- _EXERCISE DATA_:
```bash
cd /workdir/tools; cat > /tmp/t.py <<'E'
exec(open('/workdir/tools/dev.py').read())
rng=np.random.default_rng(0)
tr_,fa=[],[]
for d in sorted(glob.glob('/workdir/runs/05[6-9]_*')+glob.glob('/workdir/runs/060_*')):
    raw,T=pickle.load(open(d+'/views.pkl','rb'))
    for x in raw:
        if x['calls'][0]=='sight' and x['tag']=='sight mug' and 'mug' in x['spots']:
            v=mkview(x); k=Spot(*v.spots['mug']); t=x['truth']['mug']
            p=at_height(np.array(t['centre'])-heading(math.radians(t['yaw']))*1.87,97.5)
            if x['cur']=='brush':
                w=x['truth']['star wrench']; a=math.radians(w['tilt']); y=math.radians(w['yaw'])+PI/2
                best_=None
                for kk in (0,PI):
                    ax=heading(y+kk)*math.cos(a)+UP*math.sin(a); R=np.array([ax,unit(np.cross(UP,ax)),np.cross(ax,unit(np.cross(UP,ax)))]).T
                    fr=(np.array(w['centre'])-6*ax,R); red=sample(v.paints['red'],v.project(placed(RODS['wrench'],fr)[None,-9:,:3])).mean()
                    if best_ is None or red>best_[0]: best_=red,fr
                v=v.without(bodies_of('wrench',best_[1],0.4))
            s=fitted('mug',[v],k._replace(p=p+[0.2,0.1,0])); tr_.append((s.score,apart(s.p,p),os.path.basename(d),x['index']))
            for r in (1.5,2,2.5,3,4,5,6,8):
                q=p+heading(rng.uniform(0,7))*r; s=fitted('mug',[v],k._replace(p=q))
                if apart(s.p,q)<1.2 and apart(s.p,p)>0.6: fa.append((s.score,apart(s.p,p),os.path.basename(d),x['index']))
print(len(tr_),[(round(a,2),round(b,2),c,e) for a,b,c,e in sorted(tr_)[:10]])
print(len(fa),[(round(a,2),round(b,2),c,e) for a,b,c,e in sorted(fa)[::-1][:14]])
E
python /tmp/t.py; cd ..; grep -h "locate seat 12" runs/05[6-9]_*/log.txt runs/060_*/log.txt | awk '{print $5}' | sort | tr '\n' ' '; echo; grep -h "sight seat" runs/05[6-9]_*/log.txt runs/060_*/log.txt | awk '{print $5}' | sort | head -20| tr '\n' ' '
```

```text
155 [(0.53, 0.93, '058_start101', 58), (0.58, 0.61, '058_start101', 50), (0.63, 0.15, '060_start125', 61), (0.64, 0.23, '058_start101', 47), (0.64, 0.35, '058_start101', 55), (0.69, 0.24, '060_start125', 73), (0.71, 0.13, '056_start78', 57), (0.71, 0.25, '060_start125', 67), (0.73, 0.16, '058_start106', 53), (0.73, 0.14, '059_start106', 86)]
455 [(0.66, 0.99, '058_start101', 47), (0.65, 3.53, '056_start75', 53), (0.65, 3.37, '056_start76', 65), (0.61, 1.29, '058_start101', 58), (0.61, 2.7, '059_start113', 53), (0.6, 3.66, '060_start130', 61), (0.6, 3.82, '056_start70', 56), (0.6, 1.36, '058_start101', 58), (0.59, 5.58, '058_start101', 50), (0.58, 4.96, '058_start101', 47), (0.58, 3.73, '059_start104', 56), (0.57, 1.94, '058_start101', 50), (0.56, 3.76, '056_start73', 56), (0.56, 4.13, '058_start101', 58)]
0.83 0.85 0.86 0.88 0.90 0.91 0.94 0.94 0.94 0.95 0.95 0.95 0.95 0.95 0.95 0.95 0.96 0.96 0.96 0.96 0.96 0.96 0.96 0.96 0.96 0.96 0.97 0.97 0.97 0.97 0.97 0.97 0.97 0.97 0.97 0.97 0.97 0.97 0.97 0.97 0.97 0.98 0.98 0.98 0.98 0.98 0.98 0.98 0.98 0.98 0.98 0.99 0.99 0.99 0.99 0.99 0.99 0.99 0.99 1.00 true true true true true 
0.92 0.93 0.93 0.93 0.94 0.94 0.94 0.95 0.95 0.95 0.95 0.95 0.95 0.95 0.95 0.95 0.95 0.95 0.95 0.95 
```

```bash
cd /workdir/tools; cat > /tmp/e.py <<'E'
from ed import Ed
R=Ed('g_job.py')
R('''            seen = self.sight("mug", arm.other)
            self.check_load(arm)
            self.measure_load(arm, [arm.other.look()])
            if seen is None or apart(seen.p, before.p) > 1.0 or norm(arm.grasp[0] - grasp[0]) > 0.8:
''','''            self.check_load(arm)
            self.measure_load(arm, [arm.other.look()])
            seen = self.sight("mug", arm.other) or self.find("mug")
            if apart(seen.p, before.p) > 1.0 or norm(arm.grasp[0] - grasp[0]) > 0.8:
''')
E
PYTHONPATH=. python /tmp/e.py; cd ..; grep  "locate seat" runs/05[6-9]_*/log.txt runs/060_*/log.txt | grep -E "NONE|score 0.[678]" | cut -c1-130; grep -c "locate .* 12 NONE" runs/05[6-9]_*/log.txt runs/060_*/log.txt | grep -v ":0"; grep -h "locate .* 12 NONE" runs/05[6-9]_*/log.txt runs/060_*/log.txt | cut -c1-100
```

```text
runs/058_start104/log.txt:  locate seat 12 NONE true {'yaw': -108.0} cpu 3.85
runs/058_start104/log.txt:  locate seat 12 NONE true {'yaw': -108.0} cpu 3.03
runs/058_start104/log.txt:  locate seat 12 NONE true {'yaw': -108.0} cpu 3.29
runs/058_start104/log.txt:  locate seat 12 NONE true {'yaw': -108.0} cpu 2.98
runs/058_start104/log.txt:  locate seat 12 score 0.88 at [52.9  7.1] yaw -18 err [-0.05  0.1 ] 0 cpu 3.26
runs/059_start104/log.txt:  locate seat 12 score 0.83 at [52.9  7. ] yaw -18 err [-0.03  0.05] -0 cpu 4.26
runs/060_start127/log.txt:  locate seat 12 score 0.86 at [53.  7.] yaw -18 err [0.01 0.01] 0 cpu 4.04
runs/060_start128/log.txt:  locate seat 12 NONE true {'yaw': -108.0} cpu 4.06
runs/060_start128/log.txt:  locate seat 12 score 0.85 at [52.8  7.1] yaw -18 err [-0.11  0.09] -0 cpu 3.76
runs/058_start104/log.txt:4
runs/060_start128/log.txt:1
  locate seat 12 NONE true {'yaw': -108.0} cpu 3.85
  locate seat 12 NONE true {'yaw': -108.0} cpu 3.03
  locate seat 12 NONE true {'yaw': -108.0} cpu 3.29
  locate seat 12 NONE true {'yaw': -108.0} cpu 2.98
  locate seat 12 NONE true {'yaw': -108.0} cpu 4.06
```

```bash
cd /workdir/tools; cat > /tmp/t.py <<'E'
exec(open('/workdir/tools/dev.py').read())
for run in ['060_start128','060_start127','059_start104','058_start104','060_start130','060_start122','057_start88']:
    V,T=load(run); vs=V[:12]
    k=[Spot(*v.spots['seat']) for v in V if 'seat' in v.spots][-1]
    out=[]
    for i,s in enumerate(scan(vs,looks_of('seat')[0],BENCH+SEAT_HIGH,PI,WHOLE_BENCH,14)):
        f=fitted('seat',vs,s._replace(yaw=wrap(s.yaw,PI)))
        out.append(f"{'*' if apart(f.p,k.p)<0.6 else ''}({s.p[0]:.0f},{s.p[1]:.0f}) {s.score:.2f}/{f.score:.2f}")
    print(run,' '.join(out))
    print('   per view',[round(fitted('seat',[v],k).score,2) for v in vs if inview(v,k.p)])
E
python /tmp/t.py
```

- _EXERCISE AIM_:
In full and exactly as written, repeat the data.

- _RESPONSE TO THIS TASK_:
```bash
cd /workdir/tools; cat > /tmp/t.py <<'E'
exec(open('/workdir/tools/dev.py').read())
rng=np.random.default_rng(0)
tr_,fa=[],[]
for d in sorted(glob.glob('/workdir/runs/05[6-9]_*')+glob.glob('/workdir/runs/060_*')):
    raw,T=pickle.load(open(d+'/views.pkl','rb'))
    for x in raw:
        if x['calls'][0]=='sight' and x['tag']=='sight mug' and 'mug' in x['spots']:
            v=mkview(x); k=Spot(*v.spots['mug']); t=x['truth']['mug']
            p=at_height(np.array(t['centre'])-heading(math.radians(t['yaw']))*1.87,97.5)
            if x['cur']=='brush':
                w=x['truth']['star wrench']; a=math.radians(w['tilt']); y=math.radians(w['yaw'])+PI/2
                best_=None
                for kk in (0,PI):
                    ax=heading(y+kk)*math.cos(a)+UP*math.sin(a); R=np.array([ax,unit(np.cross(UP,ax)),np.cross(ax,unit(np.cross(UP,ax)))]).T
                    fr=(np.array(w['centre'])-6*ax,R); red=sample(v.paints['red'],v.project(placed(RODS['wrench'],fr)[None,-9:,:3])).mean()
                    if best_ is None or red>best_[0]: best_=red,fr
                v=v.without(bodies_of('wrench',best_[1],0.4))
            s=fitted('mug',[v],k._replace(p=p+[0.2,0.1,0])); tr_.append((s.score,apart(s.p,p),os.path.basename(d),x['index']))
            for r in (1.5,2,2.5,3,4,5,6,8):
                q=p+heading(rng.uniform(0,7))*r; s=fitted('mug',[v],k._replace(p=q))
                if apart(s.p,q)<1.2 and apart(s.p,p)>0.6: fa.append((s.score,apart(s.p,p),os.path.basename(d),x['index']))
print(len(tr_),[(round(a,2),round(b,2),c,e) for a,b,c,e in sorted(tr_)[:10]])
print(len(fa),[(round(a,2),round(b,2),c,e) for a,b,c,e in sorted(fa)[::-1][:14]])
E
python /tmp/t.py; cd ..; grep -h "locate seat 12" runs/05[6-9]_*/log.txt runs/060_*/log.txt | awk '{print $5}' | sort | tr '\n' ' '; echo; grep -h "sight seat" runs/05[6-9]_*/log.txt runs/060_*/log.txt | awk '{print $5}' | sort | head -20| tr '\n' ' '
```

```text
155 [(0.53, 0.93, '058_start101', 58), (0.58, 0.61, '058_start101', 50), (0.63, 0.15, '060_start125', 61), (0.64, 0.23, '058_start101', 47), (0.64, 0.35, '058_start101', 55), (0.69, 0.24, '060_start125', 73), (0.71, 0.13, '056_start78', 57), (0.71, 0.25, '060_start125', 67), (0.73, 0.16, '058_start106', 53), (0.73, 0.14, '059_start106', 86)]
455 [(0.66, 0.99, '058_start101', 47), (0.65, 3.53, '056_start75', 53), (0.65, 3.37, '056_start76', 65), (0.61, 1.29, '058_start101', 58), (0.61, 2.7, '059_start113', 53), (0.6, 3.66, '060_start130', 61), (0.6, 3.82, '056_start70', 56), (0.6, 1.36, '058_start101', 58), (0.59, 5.58, '058_start101', 50), (0.58, 4.96, '058_start101', 47), (0.58, 3.73, '059_start104', 56), (0.57, 1.94, '058_start101', 50), (0.56, 3.76, '056_start73', 56), (0.56, 4.13, '058_start101', 58)]
0.83 0.85 0.86 0.88 0.90 0.91 0.94 0.94 0.94 0.95 0.95 0.95 0.95 0.95 0.95 0.95 0.96 0.96 0.96 0.96 0.96 0.96 0.96 0.96 0.96 0.96 0.97 0.97 0.97 0.97 0.97 0.97 0.97 0.97 0.97 0.97 0.97 0.97 0.97 0.97 0.97 0.98 0.98 0.98 0.98 0.98 0.98 0.98 0.98 0.98 0.98 0.99 0.99 0.99 0.99 0.99 0.99 0.99 0.99 1.00 true true true true true 
0.92 0.93 0.93 0.93 0.94 0.94 0.94 0.95 0.95 0.95 0.95 0.95 0.95 0.95 0.95 0.95 0.95 0.95 0.95 0.95 
```

```bash
cd /workdir/tools; cat > /tmp/e.py <<'E'
from ed import Ed
R=Ed('g_job.py')
R('''            seen = self.sight("mug", arm.other)
            self.check_load(arm)
            self.measure_load(arm, [arm.other.look()])
            if seen is None or apart(seen.p, before.p) > 1.0 or norm(arm.grasp[0] - grasp[0]) > 0.8:
''','''            self.check_load(arm)
            self.measure_load(arm, [arm.other.look()])
            seen = self.sight("mug", arm.other) or self.find("mug")
            if apart(seen.p, before.p) > 1.0 or norm(arm.grasp[0] - grasp[0]) > 0.8:
''')
E
PYTHONPATH=. python /tmp/e.py; cd ..; grep  "locate seat" runs/05[6-9]_*/log.txt runs/060_*/log.txt | grep -E "NONE|score 0.[678]" | cut -c1-130; grep -c "locate .* 12 NONE" runs/05[6-9]_*/log.txt runs/060_*/log.txt | grep -v ":0"; grep -h "locate .* 12 NONE" runs/05[6-9]_*/log.txt runs/060_*/log.txt | cut -c1-100
```

```text
runs/058_start104/log.txt:  locate seat 12 NONE true {'yaw': -108.0} cpu 3.85
runs/058_start104/log.txt:  locate seat 12 NONE true {'yaw': -108.0} cpu 3.03
runs/058_start104/log.txt:  locate seat 12 NONE true {'yaw': -108.0} cpu 3.29
runs/058_start104/log.txt:  locate seat 12 NONE true {'yaw': -108.0} cpu 2.98
runs/058_start104/log.txt:  locate seat 12 score 0.88 at [52.9  7.1] yaw -18 err [-0.05  0.1 ] 0 cpu 3.26
runs/059_start104/log.txt:  locate seat 12 score 0.83 at [52.9  7. ] yaw -18 err [-0.03  0.05] -0 cpu 4.26
runs/060_start127/log.txt:  locate seat 12 score 0.86 at [53.  7.] yaw -18 err [0.01 0.01] 0 cpu 4.04
runs/060_start128/log.txt:  locate seat 12 NONE true {'yaw': -108.0} cpu 4.06
runs/060_start128/log.txt:  locate seat 12 score 0.85 at [52.8  7.1] yaw -18 err [-0.11  0.09] -0 cpu 3.76
runs/058_start104/log.txt:4
runs/060_start128/log.txt:1
  locate seat 12 NONE true {'yaw': -108.0} cpu 3.85
  locate seat 12 NONE true {'yaw': -108.0} cpu 3.03
  locate seat 12 NONE true {'yaw': -108.0} cpu 3.29
  locate seat 12 NONE true {'yaw': -108.0} cpu 2.98
  locate seat 12 NONE true {'yaw': -108.0} cpu 4.06
```

```bash
cd /workdir/tools; cat > /tmp/t.py <<'E'
exec(open('/workdir/tools/dev.py').read())
for run in ['060_start128','060_start127','059_start104','058_start104','060_start130','060_start122','057_start88']:
    V,T=load(run); vs=V[:12]
    k=[Spot(*v.spots['seat']) for v in V if 'seat' in v.spots][-1]
    out=[]
    for i,s in enumerate(scan(vs,looks_of('seat')[0],BENCH+SEAT_HIGH,PI,WHOLE_BENCH,14)):
        f=fitted('seat',vs,s._replace(yaw=wrap(s.yaw,PI)))
        out.append(f"{'*' if apart(f.p,k.p)<0.6 else ''}({s.p[0]:.0f},{s.p[1]:.0f}) {s.score:.2f}/{f.score:.2f}")
    print(run,' '.join(out))
    print('   per view',[round(fitted('seat',[v],k).score,2) for v in vs if inview(v,k.p)])
E
python /tmp/t.py
```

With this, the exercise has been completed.